SIU to investigate R108m frail care tender
PRESIDENT Jacob Zuma has signed a proclamation authorising the Special Investigations Unit (SIU) to probe the R108-million tender awarded to Eastern Cape Frail Care for the care of 240 patients in Port Elizabeth’s only fully state-funded frail care centres.
The proclamation was published in the Government Gazette last week.
According to the notice, the SIU will investigate the possible non-competitive nature of the tender and any unlawful or improper conduct by officials or employees of the department and its service providers.
The contract with Eastern Cape Frail Care, a subsidiary of Life Healthcare, amounted to R26-million in 2014 – or just more than R9 000 a patient a month.
The next year, the price almost doubled to R50-million. Last year, it increased again – to R54-million.
This means that in two years the patient subsidy rose to R18 763.
In June last year, the department gave notice that it would not extend the contract but would, instead, move frail care patients to homes and facilities run by non-profit organisations.
In December, the Port Elizabeth High Court ordered that the two centres, Lorraine Frail Care and Algoa Frail Care, be kept open until the court could be presented with a plan on where and how patients would be moved.

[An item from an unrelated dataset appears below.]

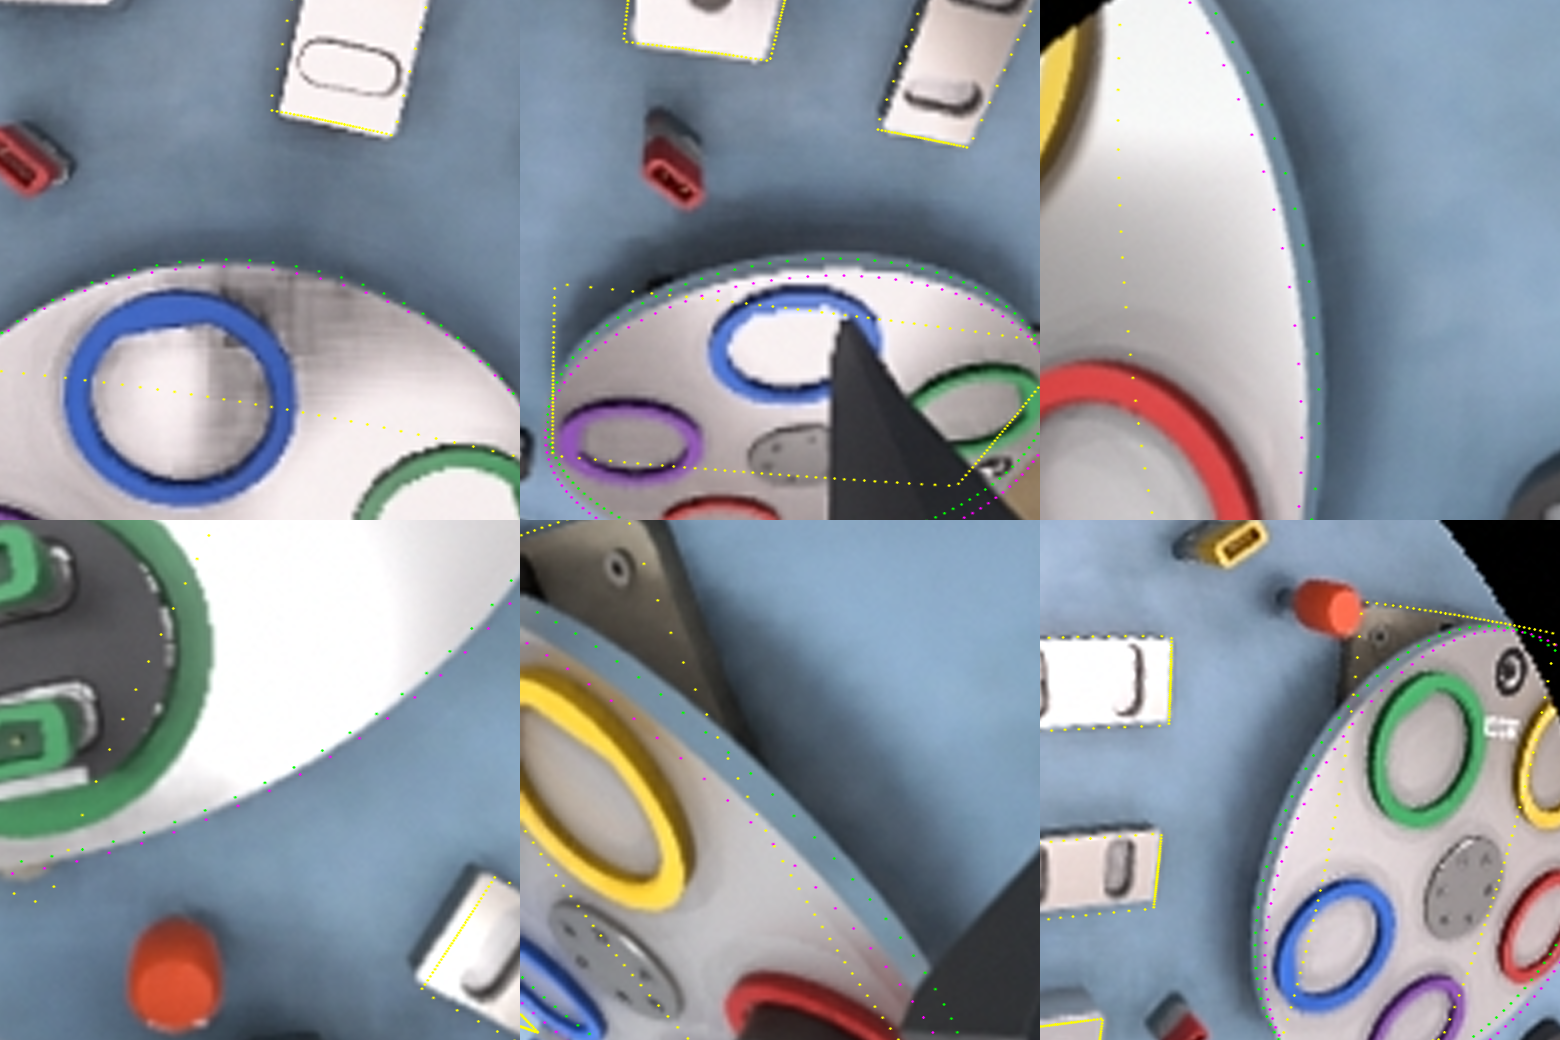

Bea Hackula, who was the head of the department when the 2015-16 contract was signed, said she welcomed the investigation. “I have nothing to hide,” she said. She was moved to the Department of Cooperative Governance but dismissed by premier Phumulo Masualle last year.
Hackula said the investigation should include asking the department why it had discarded her plan to establish a dedicated state frail care in unused hospitals.
The DA’s Bobby Stevenson said: “What the public wants to know is why has the contract doubled from R9 000 to R18 000.”
Social Development MEC Nancy Sihlwayi said in response to one of Stevenson’s questions in the provincial legislature in January that she would ask for an investigation into the contract.
Her spokesman, Mzukisi Solani, did not respond to a request for comment yesterday.
Life Esidimeni director Etienne Petersen could also not be reached for comment.
The former director of Eastern Cape Frail Care, Dr Nilesh Patel, who has since left the company, had said previously that he was not aware of any irregularities in the contract and that two cheaper options had been offered to the department, which it declined.